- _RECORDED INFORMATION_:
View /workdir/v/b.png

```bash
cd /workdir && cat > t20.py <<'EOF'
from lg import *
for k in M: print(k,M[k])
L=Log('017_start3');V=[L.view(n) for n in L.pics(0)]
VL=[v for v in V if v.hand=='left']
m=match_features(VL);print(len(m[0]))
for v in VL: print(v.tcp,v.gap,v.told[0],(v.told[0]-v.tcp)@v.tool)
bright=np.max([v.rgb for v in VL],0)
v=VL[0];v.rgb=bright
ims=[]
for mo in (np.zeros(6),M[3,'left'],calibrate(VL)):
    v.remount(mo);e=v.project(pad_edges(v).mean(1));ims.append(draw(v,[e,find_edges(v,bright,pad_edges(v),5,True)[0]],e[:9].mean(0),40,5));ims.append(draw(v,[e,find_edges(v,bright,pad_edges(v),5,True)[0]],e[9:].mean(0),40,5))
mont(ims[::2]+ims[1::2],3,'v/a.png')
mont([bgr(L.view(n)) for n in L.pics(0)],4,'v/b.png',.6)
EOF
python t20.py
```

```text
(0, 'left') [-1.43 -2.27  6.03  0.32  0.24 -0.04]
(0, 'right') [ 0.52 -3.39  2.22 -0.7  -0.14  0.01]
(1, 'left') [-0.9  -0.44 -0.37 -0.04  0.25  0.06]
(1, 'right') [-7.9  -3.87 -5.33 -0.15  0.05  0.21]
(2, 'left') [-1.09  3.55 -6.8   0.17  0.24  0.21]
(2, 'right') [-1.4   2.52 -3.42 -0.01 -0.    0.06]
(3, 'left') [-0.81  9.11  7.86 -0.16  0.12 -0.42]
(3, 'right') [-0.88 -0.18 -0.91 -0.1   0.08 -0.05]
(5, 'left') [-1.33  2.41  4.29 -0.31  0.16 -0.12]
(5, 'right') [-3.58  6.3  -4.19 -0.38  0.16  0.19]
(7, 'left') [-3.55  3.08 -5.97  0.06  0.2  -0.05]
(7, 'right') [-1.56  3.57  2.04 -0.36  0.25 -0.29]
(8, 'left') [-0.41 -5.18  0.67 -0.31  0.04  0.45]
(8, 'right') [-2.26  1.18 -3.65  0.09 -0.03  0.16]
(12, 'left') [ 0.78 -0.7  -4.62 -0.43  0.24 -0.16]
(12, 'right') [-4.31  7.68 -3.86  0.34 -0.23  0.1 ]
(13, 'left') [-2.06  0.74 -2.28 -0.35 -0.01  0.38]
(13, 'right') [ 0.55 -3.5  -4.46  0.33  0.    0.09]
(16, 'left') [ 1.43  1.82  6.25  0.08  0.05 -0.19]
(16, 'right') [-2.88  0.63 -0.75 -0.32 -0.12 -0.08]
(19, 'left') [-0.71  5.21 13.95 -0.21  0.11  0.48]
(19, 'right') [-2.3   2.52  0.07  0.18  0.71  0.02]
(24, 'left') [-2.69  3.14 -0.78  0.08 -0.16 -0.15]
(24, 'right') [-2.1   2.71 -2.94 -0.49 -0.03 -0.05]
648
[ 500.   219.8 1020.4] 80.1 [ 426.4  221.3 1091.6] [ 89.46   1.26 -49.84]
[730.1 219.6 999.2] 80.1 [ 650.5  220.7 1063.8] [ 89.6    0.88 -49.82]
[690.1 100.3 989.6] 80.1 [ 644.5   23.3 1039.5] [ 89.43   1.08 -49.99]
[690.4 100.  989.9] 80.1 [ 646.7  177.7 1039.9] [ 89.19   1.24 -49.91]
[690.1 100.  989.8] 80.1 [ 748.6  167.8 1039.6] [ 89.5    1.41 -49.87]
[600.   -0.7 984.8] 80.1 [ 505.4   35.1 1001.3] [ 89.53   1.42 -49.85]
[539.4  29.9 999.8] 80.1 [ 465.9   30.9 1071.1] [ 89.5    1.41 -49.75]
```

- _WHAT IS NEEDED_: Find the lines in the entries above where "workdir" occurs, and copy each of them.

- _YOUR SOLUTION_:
View /workdir/v/b.png
cd /workdir && cat > t20.py <<'EOF'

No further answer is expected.